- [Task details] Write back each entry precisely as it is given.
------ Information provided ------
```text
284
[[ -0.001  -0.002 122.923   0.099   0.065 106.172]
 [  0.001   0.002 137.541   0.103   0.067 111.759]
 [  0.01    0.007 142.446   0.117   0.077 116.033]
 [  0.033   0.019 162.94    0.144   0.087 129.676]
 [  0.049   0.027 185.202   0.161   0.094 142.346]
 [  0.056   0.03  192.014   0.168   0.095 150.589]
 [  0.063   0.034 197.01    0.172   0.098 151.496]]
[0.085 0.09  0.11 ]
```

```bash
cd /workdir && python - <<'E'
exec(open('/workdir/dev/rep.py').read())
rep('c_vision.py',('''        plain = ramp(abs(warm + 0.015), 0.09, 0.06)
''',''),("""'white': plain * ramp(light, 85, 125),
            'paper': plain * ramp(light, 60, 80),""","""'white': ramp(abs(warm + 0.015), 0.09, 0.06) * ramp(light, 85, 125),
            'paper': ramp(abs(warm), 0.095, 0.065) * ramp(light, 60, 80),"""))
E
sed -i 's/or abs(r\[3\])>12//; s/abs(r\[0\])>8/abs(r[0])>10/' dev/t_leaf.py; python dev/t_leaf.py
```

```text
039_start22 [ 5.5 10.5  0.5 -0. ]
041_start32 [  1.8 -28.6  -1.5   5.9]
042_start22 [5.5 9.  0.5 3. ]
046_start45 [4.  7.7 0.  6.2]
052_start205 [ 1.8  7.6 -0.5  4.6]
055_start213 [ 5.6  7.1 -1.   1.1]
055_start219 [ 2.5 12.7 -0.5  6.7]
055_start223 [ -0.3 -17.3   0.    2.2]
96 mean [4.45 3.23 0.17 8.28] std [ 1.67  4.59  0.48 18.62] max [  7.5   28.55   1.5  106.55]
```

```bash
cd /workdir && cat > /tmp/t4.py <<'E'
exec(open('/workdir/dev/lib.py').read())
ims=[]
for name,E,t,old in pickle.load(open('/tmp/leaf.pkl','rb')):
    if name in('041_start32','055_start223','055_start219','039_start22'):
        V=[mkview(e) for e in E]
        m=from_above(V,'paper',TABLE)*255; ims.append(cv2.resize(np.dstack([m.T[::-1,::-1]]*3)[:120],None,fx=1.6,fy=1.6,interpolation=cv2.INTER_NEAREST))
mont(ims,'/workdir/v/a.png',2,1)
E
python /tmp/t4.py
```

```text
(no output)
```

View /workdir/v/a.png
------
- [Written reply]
```text
284
[[ -0.001  -0.002 122.923   0.099   0.065 106.172]
 [  0.001   0.002 137.541   0.103   0.067 111.759]
 [  0.01    0.007 142.446   0.117   0.077 116.033]
 [  0.033   0.019 162.94    0.144   0.087 129.676]
 [  0.049   0.027 185.202   0.161   0.094 142.346]
 [  0.056   0.03  192.014   0.168   0.095 150.589]
 [  0.063   0.034 197.01    0.172   0.098 151.496]]
[0.085 0.09  0.11 ]
```

```bash
cd /workdir && python - <<'E'
exec(open('/workdir/dev/rep.py').read())
rep('c_vision.py',('''        plain = ramp(abs(warm + 0.015), 0.09, 0.06)
''',''),("""'white': plain * ramp(light, 85, 125),
            'paper': plain * ramp(light, 60, 80),""","""'white': ramp(abs(warm + 0.015), 0.09, 0.06) * ramp(light, 85, 125),
            'paper': ramp(abs(warm), 0.095, 0.065) * ramp(light, 60, 80),"""))
E
sed -i 's/or abs(r\[3\])>12//; s/abs(r\[0\])>8/abs(r[0])>10/' dev/t_leaf.py; python dev/t_leaf.py
```

```text
039_start22 [ 5.5 10.5  0.5 -0. ]
041_start32 [  1.8 -28.6  -1.5   5.9]
042_start22 [5.5 9.  0.5 3. ]
046_start45 [4.  7.7 0.  6.2]
052_start205 [ 1.8  7.6 -0.5  4.6]
055_start213 [ 5.6  7.1 -1.   1.1]
055_start219 [ 2.5 12.7 -0.5  6.7]
055_start223 [ -0.3 -17.3   0.    2.2]
96 mean [4.45 3.23 0.17 8.28] std [ 1.67  4.59  0.48 18.62] max [  7.5   28.55   1.5  106.55]
```

```bash
cd /workdir && cat > /tmp/t4.py <<'E'
exec(open('/workdir/dev/lib.py').read())
ims=[]
for name,E,t,old in pickle.load(open('/tmp/leaf.pkl','rb')):
    if name in('041_start32','055_start223','055_start219','039_start22'):
        V=[mkview(e) for e in E]
        m=from_above(V,'paper',TABLE)*255; ims.append(cv2.resize(np.dstack([m.T[::-1,::-1]]*3)[:120],None,fx=1.6,fy=1.6,interpolation=cv2.INTER_NEAREST))
mont(ims,'/workdir/v/a.png',2,1)
E
python /tmp/t4.py
```

```text
(no output)
```

View /workdir/v/a.png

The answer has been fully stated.